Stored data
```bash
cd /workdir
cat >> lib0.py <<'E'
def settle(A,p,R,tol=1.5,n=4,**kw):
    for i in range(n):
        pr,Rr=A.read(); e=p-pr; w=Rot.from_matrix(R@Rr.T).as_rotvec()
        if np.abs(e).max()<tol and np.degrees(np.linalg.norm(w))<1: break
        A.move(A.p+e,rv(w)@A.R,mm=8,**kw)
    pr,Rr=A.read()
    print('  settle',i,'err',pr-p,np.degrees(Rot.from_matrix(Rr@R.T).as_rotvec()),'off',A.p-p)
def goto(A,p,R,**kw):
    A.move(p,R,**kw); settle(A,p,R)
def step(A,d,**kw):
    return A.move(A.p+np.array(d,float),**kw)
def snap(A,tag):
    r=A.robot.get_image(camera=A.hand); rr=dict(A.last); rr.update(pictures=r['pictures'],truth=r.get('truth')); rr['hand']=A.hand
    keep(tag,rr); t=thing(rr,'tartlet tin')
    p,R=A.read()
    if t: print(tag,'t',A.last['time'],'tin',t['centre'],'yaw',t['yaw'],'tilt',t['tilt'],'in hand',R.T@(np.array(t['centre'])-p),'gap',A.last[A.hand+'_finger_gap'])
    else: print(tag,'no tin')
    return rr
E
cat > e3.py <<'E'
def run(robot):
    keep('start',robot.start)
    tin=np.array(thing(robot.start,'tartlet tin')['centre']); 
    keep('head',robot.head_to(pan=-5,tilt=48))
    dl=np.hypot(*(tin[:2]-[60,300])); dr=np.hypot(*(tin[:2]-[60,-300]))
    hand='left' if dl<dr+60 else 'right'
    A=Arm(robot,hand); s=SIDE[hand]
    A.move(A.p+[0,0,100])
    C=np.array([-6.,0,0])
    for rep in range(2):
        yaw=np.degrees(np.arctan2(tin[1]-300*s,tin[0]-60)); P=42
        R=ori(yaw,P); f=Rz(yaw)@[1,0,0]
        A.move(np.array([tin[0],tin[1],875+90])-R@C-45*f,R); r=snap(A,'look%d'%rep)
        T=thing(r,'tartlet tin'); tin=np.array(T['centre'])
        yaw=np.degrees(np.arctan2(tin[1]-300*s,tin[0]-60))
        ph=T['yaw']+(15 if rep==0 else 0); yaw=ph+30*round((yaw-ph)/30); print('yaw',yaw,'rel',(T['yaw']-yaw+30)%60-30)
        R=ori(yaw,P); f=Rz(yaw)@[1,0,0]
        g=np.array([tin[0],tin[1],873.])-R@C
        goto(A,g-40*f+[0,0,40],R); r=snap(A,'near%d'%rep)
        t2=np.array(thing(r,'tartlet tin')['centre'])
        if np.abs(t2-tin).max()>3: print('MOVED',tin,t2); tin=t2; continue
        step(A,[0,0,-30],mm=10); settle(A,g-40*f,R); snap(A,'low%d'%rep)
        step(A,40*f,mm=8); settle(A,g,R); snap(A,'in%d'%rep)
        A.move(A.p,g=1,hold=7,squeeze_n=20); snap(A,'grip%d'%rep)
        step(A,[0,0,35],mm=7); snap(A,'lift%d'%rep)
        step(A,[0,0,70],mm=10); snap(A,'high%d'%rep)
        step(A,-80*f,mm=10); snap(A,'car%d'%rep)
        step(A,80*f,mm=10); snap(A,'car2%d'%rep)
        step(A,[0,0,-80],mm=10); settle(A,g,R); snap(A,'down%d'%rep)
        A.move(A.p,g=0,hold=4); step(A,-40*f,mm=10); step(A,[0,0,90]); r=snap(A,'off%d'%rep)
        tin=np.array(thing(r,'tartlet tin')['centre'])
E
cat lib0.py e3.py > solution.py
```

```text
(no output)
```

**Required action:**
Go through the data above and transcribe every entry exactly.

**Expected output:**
```bash
cd /workdir
cat >> lib0.py <<'E'
def settle(A,p,R,tol=1.5,n=4,**kw):
    for i in range(n):
        pr,Rr=A.read(); e=p-pr; w=Rot.from_matrix(R@Rr.T).as_rotvec()
        if np.abs(e).max()<tol and np.degrees(np.linalg.norm(w))<1: break
        A.move(A.p+e,rv(w)@A.R,mm=8,**kw)
    pr,Rr=A.read()
    print('  settle',i,'err',pr-p,np.degrees(Rot.from_matrix(Rr@R.T).as_rotvec()),'off',A.p-p)
def goto(A,p,R,**kw):
    A.move(p,R,**kw); settle(A,p,R)
def step(A,d,**kw):
    return A.move(A.p+np.array(d,float),**kw)
def snap(A,tag):
    r=A.robot.get_image(camera=A.hand); rr=dict(A.last); rr.update(pictures=r['pictures'],truth=r.get('truth')); rr['hand']=A.hand
    keep(tag,rr); t=thing(rr,'tartlet tin')
    p,R=A.read()
    if t: print(tag,'t',A.last['time'],'tin',t['centre'],'yaw',t['yaw'],'tilt',t['tilt'],'in hand',R.T@(np.array(t['centre'])-p),'gap',A.last[A.hand+'_finger_gap'])
    else: print(tag,'no tin')
    return rr
E
cat > e3.py <<'E'
def run(robot):
    keep('start',robot.start)
    tin=np.array(thing(robot.start,'tartlet tin')['centre']); 
    keep('head',robot.head_to(pan=-5,tilt=48))
    dl=np.hypot(*(tin[:2]-[60,300])); dr=np.hypot(*(tin[:2]-[60,-300]))
    hand='left' if dl<dr+60 else 'right'
    A=Arm(robot,hand); s=SIDE[hand]
    A.move(A.p+[0,0,100])
    C=np.array([-6.,0,0])
    for rep in range(2):
        yaw=np.degrees(np.arctan2(tin[1]-300*s,tin[0]-60)); P=42
        R=ori(yaw,P); f=Rz(yaw)@[1,0,0]
        A.move(np.array([tin[0],tin[1],875+90])-R@C-45*f,R); r=snap(A,'look%d'%rep)
        T=thing(r,'tartlet tin'); tin=np.array(T['centre'])
        yaw=np.degrees(np.arctan2(tin[1]-300*s,tin[0]-60))
        ph=T['yaw']+(15 if rep==0 else 0); yaw=ph+30*round((yaw-ph)/30); print('yaw',yaw,'rel',(T['yaw']-yaw+30)%60-30)
        R=ori(yaw,P); f=Rz(yaw)@[1,0,0]
        g=np.array([tin[0],tin[1],873.])-R@C
        goto(A,g-40*f+[0,0,40],R); r=snap(A,'near%d'%rep)
        t2=np.array(thing(r,'tartlet tin')['centre'])
        if np.abs(t2-tin).max()>3: print('MOVED',tin,t2); tin=t2; continue
        step(A,[0,0,-30],mm=10); settle(A,g-40*f,R); snap(A,'low%d'%rep)
        step(A,40*f,mm=8); settle(A,g,R); snap(A,'in%d'%rep)
        A.move(A.p,g=1,hold=7,squeeze_n=20); snap(A,'grip%d'%rep)
        step(A,[0,0,35],mm=7); snap(A,'lift%d'%rep)
        step(A,[0,0,70],mm=10); snap(A,'high%d'%rep)
        step(A,-80*f,mm=10); snap(A,'car%d'%rep)
        step(A,80*f,mm=10); snap(A,'car2%d'%rep)
        step(A,[0,0,-80],mm=10); settle(A,g,R); snap(A,'down%d'%rep)
        A.move(A.p,g=0,hold=4); step(A,-40*f,mm=10); step(A,[0,0,90]); r=snap(A,'off%d'%rep)
        tin=np.array(thing(r,'tartlet tin')['centre'])
E
cat lib0.py e3.py > solution.py
```

```text
(no output)
```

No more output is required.